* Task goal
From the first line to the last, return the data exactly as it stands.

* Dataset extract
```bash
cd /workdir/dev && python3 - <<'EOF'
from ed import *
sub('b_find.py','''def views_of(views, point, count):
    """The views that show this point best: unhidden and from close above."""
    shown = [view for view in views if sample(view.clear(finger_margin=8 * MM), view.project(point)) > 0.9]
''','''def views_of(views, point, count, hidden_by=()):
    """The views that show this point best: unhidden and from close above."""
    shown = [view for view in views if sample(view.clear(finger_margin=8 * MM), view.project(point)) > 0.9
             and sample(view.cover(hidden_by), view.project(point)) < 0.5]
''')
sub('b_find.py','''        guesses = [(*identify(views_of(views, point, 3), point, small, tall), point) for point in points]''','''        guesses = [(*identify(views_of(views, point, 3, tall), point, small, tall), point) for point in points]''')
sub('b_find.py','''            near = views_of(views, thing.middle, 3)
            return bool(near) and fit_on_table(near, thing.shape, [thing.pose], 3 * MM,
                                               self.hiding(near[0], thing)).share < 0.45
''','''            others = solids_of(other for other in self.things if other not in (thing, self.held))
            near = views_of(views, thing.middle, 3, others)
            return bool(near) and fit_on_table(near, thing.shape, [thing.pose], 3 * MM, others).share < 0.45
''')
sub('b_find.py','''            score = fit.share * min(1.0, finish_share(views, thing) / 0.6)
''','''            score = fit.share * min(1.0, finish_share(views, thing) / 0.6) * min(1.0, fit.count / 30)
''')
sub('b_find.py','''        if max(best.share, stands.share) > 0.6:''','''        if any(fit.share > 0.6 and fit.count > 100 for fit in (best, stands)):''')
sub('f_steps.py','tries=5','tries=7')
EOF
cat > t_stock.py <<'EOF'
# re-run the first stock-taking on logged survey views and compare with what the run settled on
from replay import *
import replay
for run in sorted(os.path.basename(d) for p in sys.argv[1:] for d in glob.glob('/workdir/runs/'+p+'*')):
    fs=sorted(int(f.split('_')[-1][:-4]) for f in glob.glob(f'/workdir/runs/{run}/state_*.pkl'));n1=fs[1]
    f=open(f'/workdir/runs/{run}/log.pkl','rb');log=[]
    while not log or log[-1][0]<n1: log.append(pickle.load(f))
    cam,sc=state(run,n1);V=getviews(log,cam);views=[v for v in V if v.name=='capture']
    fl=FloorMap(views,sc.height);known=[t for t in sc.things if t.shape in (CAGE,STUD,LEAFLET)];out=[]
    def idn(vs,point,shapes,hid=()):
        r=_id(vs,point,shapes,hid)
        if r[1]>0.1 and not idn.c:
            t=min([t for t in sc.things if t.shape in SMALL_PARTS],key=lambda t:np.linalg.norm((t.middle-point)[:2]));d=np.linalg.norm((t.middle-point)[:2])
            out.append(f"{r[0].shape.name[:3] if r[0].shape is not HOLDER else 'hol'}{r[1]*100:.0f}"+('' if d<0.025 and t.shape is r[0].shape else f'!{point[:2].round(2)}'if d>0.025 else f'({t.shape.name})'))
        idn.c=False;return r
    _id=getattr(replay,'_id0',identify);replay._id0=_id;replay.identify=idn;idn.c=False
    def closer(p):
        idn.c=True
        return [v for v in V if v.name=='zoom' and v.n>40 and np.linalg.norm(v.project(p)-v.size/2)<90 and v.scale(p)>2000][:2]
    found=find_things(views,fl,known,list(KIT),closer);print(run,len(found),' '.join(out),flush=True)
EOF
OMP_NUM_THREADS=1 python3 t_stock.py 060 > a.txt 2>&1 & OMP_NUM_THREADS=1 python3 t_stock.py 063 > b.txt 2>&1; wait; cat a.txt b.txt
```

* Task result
```bash
cd /workdir/dev && python3 - <<'EOF'
from ed import *
sub('b_find.py','''def views_of(views, point, count):
    """The views that show this point best: unhidden and from close above."""
    shown = [view for view in views if sample(view.clear(finger_margin=8 * MM), view.project(point)) > 0.9]
''','''def views_of(views, point, count, hidden_by=()):
    """The views that show this point best: unhidden and from close above."""
    shown = [view for view in views if sample(view.clear(finger_margin=8 * MM), view.project(point)) > 0.9
             and sample(view.cover(hidden_by), view.project(point)) < 0.5]
''')
sub('b_find.py','''        guesses = [(*identify(views_of(views, point, 3), point, small, tall), point) for point in points]''','''        guesses = [(*identify(views_of(views, point, 3, tall), point, small, tall), point) for point in points]''')
sub('b_find.py','''            near = views_of(views, thing.middle, 3)
            return bool(near) and fit_on_table(near, thing.shape, [thing.pose], 3 * MM,
                                               self.hiding(near[0], thing)).share < 0.45
''','''            others = solids_of(other for other in self.things if other not in (thing, self.held))
            near = views_of(views, thing.middle, 3, others)
            return bool(near) and fit_on_table(near, thing.shape, [thing.pose], 3 * MM, others).share < 0.45
''')
sub('b_find.py','''            score = fit.share * min(1.0, finish_share(views, thing) / 0.6)
''','''            score = fit.share * min(1.0, finish_share(views, thing) / 0.6) * min(1.0, fit.count / 30)
''')
sub('b_find.py','''        if max(best.share, stands.share) > 0.6:''','''        if any(fit.share > 0.6 and fit.count > 100 for fit in (best, stands)):''')
sub('f_steps.py','tries=5','tries=7')
EOF
cat > t_stock.py <<'EOF'
# re-run the first stock-taking on logged survey views and compare with what the run settled on
from replay import *
import replay
for run in sorted(os.path.basename(d) for p in sys.argv[1:] for d in glob.glob('/workdir/runs/'+p+'*')):
    fs=sorted(int(f.split('_')[-1][:-4]) for f in glob.glob(f'/workdir/runs/{run}/state_*.pkl'));n1=fs[1]
    f=open(f'/workdir/runs/{run}/log.pkl','rb');log=[]
    while not log or log[-1][0]<n1: log.append(pickle.load(f))
    cam,sc=state(run,n1);V=getviews(log,cam);views=[v for v in V if v.name=='capture']
    fl=FloorMap(views,sc.height);known=[t for t in sc.things if t.shape in (CAGE,STUD,LEAFLET)];out=[]
    def idn(vs,point,shapes,hid=()):
        r=_id(vs,point,shapes,hid)
        if r[1]>0.1 and not idn.c:
            t=min([t for t in sc.things if t.shape in SMALL_PARTS],key=lambda t:np.linalg.norm((t.middle-point)[:2]));d=np.linalg.norm((t.middle-point)[:2])
            out.append(f"{r[0].shape.name[:3] if r[0].shape is not HOLDER else 'hol'}{r[1]*100:.0f}"+('' if d<0.025 and t.shape is r[0].shape else f'!{point[:2].round(2)}'if d>0.025 else f'({t.shape.name})'))
        idn.c=False;return r
    _id=getattr(replay,'_id0',identify);replay._id0=_id;replay.identify=idn;idn.c=False
    def closer(p):
        idn.c=True
        return [v for v in V if v.name=='zoom' and v.n>40 and np.linalg.norm(v.project(p)-v.size/2)<90 and v.scale(p)>2000][:2]
    found=find_things(views,fl,known,list(KIT),closer);print(run,len(found),' '.join(out),flush=True)
EOF
OMP_NUM_THREADS=1 python3 t_stock.py 060 > a.txt 2>&1 & OMP_NUM_THREADS=1 python3 t_stock.py 063 > b.txt 2>&1; wait; cat a.txt b.txt
```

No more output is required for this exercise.